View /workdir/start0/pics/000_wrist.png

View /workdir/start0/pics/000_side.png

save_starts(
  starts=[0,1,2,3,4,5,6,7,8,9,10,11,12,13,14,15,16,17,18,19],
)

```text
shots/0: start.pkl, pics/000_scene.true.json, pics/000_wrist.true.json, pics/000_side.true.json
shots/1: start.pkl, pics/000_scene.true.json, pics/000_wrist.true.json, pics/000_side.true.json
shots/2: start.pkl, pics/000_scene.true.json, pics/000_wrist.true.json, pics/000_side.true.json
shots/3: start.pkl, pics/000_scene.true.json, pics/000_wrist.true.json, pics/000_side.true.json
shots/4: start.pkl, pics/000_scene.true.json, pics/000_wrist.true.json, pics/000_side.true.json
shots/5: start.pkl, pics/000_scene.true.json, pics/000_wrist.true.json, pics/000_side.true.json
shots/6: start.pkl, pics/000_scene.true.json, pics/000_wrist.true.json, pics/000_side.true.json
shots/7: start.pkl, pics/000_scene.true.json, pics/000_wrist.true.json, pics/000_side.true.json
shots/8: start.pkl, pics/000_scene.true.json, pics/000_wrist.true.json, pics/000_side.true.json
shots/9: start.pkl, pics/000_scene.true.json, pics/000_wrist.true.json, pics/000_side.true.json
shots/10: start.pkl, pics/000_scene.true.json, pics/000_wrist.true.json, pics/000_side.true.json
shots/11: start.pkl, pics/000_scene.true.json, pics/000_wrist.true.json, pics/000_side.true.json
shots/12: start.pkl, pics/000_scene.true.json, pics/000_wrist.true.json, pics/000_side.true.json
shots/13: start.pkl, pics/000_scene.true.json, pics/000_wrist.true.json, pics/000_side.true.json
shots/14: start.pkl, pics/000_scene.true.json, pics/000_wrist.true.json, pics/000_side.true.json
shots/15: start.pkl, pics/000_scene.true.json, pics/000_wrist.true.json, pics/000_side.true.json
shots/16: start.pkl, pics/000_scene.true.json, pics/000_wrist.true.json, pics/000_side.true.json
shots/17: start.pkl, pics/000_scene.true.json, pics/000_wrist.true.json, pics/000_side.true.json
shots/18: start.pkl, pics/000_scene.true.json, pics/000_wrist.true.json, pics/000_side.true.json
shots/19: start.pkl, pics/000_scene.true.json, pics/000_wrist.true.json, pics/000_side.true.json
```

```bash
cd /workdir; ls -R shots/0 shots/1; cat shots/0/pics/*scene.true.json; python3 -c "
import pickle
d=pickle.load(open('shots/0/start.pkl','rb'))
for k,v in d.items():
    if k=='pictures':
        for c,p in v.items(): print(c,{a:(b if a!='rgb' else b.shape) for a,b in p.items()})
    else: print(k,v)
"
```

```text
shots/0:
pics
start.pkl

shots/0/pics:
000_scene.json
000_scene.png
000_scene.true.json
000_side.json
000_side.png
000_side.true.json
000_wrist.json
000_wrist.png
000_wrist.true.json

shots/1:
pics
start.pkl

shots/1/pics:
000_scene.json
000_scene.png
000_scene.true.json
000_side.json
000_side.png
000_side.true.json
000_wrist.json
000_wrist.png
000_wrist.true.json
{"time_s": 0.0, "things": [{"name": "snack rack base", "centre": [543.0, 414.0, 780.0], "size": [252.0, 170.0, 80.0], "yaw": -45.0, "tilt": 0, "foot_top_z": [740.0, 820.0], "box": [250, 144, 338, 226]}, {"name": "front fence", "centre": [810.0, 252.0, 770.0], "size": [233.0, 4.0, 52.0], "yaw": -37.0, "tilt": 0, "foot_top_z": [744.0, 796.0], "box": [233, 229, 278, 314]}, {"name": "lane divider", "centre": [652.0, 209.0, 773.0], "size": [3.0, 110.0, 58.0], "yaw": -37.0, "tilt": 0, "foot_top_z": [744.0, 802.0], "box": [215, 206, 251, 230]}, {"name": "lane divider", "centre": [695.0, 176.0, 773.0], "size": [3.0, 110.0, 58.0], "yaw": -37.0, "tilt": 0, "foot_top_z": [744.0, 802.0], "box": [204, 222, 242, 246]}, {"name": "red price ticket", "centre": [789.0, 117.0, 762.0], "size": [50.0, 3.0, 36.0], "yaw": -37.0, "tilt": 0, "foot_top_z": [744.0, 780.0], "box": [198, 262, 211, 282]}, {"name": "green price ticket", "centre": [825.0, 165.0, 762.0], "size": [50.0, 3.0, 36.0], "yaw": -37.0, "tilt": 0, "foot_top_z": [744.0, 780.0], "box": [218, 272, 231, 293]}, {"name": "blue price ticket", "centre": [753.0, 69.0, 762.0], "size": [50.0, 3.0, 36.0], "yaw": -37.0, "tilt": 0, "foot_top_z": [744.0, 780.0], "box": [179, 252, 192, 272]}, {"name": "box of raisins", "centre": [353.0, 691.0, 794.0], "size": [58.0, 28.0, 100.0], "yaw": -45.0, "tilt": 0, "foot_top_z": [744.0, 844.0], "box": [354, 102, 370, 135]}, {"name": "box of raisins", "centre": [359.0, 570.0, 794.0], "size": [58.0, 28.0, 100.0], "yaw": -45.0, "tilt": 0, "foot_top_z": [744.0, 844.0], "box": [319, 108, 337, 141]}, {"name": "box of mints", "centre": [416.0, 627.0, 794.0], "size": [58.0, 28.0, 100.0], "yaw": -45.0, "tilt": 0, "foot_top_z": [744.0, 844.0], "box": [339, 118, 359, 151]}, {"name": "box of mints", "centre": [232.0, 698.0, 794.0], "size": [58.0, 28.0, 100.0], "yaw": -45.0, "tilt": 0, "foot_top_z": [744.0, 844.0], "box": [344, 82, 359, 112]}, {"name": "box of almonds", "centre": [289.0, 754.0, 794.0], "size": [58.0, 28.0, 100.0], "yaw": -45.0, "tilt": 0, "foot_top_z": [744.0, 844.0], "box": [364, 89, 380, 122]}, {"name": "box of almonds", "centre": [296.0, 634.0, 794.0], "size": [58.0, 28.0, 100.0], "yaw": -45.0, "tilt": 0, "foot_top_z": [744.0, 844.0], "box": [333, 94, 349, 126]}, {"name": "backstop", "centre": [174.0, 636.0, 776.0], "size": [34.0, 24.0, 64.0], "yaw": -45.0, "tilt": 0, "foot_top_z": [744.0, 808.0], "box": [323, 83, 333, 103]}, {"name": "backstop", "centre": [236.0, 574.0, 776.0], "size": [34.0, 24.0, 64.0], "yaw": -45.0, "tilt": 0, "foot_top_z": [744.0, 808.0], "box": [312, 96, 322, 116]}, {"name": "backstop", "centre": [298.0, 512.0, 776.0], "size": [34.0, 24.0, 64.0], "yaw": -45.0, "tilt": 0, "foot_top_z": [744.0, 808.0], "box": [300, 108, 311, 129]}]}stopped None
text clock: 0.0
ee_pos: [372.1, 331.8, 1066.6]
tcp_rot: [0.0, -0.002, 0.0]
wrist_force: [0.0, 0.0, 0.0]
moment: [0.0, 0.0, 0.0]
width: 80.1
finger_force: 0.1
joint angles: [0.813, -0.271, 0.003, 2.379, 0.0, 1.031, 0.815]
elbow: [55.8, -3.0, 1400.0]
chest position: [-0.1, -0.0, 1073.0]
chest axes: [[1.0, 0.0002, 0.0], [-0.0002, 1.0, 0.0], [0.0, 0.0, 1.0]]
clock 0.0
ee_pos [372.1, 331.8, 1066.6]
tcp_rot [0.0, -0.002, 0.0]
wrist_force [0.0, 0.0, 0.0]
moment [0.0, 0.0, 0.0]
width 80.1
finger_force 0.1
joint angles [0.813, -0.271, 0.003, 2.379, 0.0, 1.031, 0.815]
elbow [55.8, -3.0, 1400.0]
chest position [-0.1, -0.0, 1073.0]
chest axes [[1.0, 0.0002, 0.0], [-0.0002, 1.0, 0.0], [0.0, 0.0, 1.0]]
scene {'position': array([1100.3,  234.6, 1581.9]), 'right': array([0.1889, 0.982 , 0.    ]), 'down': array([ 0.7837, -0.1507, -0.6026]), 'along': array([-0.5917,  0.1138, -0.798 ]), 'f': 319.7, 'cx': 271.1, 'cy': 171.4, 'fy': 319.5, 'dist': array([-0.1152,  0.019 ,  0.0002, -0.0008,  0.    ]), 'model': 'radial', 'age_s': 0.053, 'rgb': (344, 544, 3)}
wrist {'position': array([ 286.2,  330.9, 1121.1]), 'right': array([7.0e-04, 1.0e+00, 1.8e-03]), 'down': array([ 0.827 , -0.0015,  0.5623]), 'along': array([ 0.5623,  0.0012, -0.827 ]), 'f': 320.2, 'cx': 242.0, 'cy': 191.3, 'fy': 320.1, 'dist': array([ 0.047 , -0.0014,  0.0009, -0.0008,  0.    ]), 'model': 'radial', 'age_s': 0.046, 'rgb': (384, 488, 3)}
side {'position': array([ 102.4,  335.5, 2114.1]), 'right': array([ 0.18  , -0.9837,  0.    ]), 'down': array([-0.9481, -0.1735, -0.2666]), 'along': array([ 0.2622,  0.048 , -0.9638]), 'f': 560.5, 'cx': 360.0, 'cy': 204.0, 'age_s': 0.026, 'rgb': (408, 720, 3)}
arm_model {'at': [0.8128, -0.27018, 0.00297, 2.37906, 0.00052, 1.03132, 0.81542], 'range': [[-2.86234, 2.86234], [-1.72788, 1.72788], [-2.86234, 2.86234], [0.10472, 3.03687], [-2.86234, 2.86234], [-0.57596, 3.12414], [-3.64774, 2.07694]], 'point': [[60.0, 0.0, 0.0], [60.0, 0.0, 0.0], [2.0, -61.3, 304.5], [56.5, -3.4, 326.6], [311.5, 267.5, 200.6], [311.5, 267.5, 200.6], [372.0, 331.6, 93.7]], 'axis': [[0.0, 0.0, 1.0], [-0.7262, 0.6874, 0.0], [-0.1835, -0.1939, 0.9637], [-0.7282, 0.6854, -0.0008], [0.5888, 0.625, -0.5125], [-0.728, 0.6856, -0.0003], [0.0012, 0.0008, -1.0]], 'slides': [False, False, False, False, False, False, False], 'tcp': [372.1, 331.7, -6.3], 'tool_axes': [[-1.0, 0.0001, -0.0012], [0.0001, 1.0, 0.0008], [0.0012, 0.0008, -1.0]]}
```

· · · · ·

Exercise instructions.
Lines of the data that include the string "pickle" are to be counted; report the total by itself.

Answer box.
2